Bream uncorked

Leave the bobber at home and catch bream on the bottom


It’s probably safe to say that the majority of fishermen in Louisiana grew up fishing for bream using worms or crickets. It’s also probably safe to say that those worms or crickets were rigged under a bobber.

Aubrey Posey of Covington has been catching bream since he was 6 years old and has recently discovered a different method that he said is quicker and more efficient — he loses the bobber!

“I used to use corks with worms underneath until that day when I accidentally smashed my bobber against a tree while casting, he said. Posey was 11 years old at the time and riding his bike all the way back to his house to get another cork was out of the question, so he continued to fish.

These two big bream are the start of a good stringer.

“I unsnapped my busted cork and decided to make a cast out as far as I could into the pond,” he said. “I started reeling in and felt a few taps. Then I set the hook and reeled up a 6-inch bluegill.”

As Posey continued to fish, he figured out that bream were grouped along a drop-off that went from three feet to about nine feet. The ledge was about 30 feet from the shoreline where he was fishing.

“There’s no way I would have caught those fish using a cork so I’m glad I was forced to fish on the bottom that day,” he said.

Six years later, Posey continues his bobber-less pursuit of bluegill but he’s somewhat perfected his set-up and technique.

Bream busting rig

The 17-year-old senior at Northlake Christian School has a favorite rig for catching bream on the bottom.

He uses a Daiwa ultralight 5’ medium-fast rod with 6-pound test. For line, he uses Crappie Max Camo monofilament. He ties a #6 short shank hook onto the end.

“You can use a long shank hook also, I just find that the shorter hooks are easier to hide inside the worm than the ones with the long shaft,” he said.

About two feet up from the hook, he pegs a very light bullet weight; usually around 1/8-ounce. This allows the line to be pulled along the bottom without hanging up. It’s much the same concept as a Texas-rig for fishing plastic worms for bass. Posey said split-shots will work, but they get hung up easier than the bullet shaped weights.

Aubrey Posey of Covington didn’t need a cork to bank this bream.

For bait, Posey recommends using the smaller earthworms that he digs up in his backyard instead of the larger nightcrawlers that are bought at stores.

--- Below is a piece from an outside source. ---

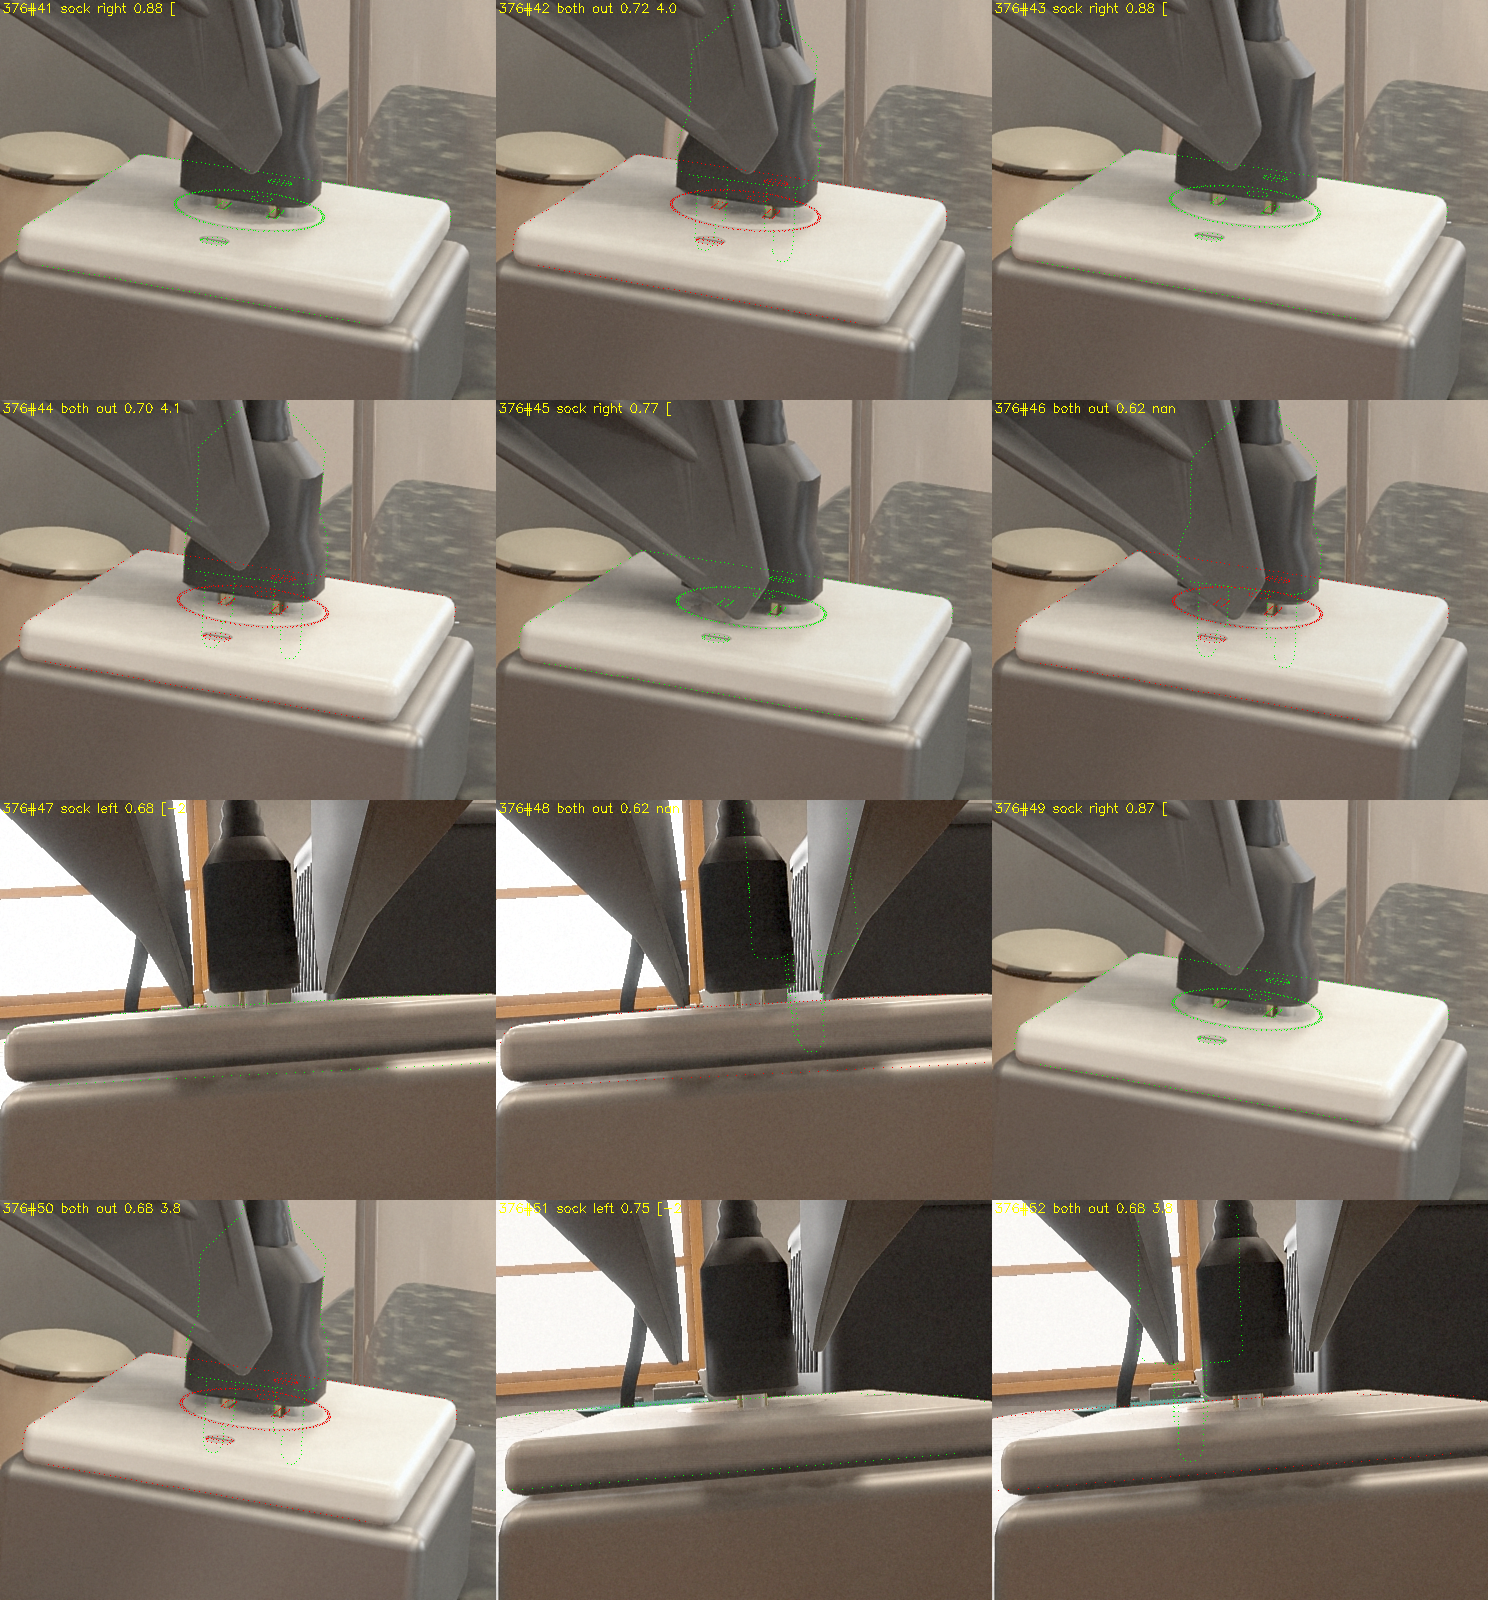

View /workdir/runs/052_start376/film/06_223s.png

If you do choose to use the bigger worms, cut them into smaller bream-bite size pieces. When trying to locate fish, Posey walks the shoreline and makes casts away from the bank as far as he can throw, reeling the line back slowly. The key word is slowly.

“You can’t reel it too fast or the perch will rip the worm right off the hook,” he said. When he feels a series of taps, he doesn’t stop. He keeps reeling it in until the fish hooks itself.

After he catches a fish, he stays put and can usually catch between 8-15 in that one spot.

“For some reason, they group up better when they are farther out in the deeper water,” he said. “Maybe it’s just their instinct to stick together in deeper water as protection against bigger bass that may want to have them as a snack.”

Interstate options

For quite some time, Posey has been confined to a few neighborhood ponds, but since he’s now driving, he has been able to scope out a few ponds and lakes that have produced stringers of bream this month.

“I counted over 35 different ponds that are along Interstate 12 from Slidell to Denham Springs,” he said. “I just pull up Google Earth and find ones that I haven’t fished, then figure out how I’m going to get to it.”

These ponds that Posey refers to came about when the stretch of interstate was constructed in the 60s; crews needed soil to build up the land for the roadway to be built on top of. As a result, there are numerous ponds that line the interstate. Posey said there’s usually a service road right off of the interstate where you can access these ponds with ease. Of course, he tries to find ponds that aren’t overgrown, but said sometimes even that doesn’t keep him from fishing it.

“I have a kayak that I can throw in that lets me fish ponds with a lot of brush,” he said.

As in all cases, make sure that if the ponds you are fishing are on private property that you get permission to fish them. If there is any question about it, it’s always better to ask.

C’mere bream! Aubrey Posey fights a big one to the bank at a local pond.

Likes the heat

While most fishermen target the shallows during the spawn, Posey waits for the heat of summer to kick in until he starts fishing for bream.

“When the temperatures reach the 90s routinely, I’ll start hitting them deep,” he said. The fish can also be caught in the deep before the spawn when they are staging in March. One concern fishermen have about fishing on the bottom is the amount of snags due to hooking submerged trees or brush.

Posey said he’s never had any problems with snags.

“I think when they dug these ponds they just bulldozed everything clean because I rarely feel anything on the bottom when I’m reeling in,” he said.

As we enter the heat of summer here in Louisiana, the bream bite will be strong and should remain so through August. Posey recommends his method of fishing in deep water, on the bottom, to catch bigger bream. He even extends a challenge to bass fisherman.

“I’m a bass fisherman at heart but will trade in my bait caster for my ultralight any day for this action,” he said.